Senators Introduce Bill Aimed at Controlling Big Tech and Restoring Competition
A dozen Republican and Democratic senators on Oct. 18 introduced a bill aimed at stopping Big Tech from limiting consumer choice and restoring competition online.
Sen. John Kennedy (R-La.) joined Sens. Amy Klobuchar (D-Minn.) and Chuck Grassley (R-Iowa) in introducing the bill, known as the American Innovation and Choice Online Act.
It is cosponsored by Sens. Dick Durbin (D-Ill.), Lindsey Graham (R-S.C.), Richard Blumenthal (D-Conn.), Cory Booker (D-N.J.), Cynthia Lummis (R-Wyo.), Mazie Hirono (D-Hawaii), Mark Warner (D-Va.), Josh Hawley (R-Mo.), and Steve Daines (R-Mont.).

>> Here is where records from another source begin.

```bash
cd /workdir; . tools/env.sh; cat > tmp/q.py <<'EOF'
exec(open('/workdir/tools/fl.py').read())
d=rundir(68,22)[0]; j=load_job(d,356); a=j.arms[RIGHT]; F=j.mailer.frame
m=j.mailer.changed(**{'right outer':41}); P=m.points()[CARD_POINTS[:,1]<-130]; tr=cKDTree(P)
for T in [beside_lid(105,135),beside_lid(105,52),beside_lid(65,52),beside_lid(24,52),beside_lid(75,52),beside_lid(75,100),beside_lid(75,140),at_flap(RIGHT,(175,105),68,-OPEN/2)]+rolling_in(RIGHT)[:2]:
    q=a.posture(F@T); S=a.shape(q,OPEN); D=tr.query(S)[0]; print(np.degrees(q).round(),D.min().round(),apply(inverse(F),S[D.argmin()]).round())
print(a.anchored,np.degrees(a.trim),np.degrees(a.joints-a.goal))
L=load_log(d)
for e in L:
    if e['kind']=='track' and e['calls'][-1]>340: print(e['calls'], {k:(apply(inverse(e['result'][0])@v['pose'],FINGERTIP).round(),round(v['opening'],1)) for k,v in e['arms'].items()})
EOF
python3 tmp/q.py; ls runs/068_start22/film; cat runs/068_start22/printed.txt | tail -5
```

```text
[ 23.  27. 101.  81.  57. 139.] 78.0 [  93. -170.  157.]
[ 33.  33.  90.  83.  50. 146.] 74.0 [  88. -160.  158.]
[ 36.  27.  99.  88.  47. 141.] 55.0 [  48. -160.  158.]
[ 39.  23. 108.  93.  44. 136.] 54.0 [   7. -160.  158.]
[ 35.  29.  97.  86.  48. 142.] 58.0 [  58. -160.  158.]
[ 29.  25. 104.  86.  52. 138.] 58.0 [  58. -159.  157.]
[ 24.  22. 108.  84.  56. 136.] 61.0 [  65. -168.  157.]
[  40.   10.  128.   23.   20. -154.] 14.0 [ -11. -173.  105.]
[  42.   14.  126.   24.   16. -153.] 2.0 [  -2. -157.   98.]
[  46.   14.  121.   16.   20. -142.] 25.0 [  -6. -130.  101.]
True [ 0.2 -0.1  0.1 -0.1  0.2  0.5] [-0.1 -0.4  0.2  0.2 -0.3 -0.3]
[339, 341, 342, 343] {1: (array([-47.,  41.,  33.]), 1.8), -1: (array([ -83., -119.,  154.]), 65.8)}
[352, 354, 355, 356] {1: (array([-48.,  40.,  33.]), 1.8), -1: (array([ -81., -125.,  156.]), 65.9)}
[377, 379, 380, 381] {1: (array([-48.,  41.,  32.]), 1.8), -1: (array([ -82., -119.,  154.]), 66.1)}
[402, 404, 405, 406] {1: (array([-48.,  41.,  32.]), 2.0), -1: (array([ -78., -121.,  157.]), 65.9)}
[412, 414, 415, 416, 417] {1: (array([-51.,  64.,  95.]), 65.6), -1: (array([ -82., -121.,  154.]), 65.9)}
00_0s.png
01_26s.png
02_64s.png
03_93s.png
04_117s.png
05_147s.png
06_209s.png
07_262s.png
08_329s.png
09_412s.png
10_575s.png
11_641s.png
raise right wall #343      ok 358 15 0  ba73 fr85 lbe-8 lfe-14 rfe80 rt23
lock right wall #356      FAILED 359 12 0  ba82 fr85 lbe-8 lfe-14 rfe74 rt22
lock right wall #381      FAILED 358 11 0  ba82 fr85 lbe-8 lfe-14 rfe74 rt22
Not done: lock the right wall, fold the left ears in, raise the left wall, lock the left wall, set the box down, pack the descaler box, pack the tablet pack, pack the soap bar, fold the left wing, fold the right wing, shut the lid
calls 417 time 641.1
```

The bill would help to restore competition online by “establishing commonsense rules of the road for dominant digital platforms to prevent them from abusing their market power to harm competition, online businesses and consumers and from reducing incentives to innovate,” according to a statement issued by Kennedy.
“Big Tech has a track record of unfairly limiting consumer choices and thwarting free-market competition. The American Innovation and Choice Online Act would help offer consumers more options at competitive prices from businesses online, which is what the American economy is supposed to do best,” said Kennedy.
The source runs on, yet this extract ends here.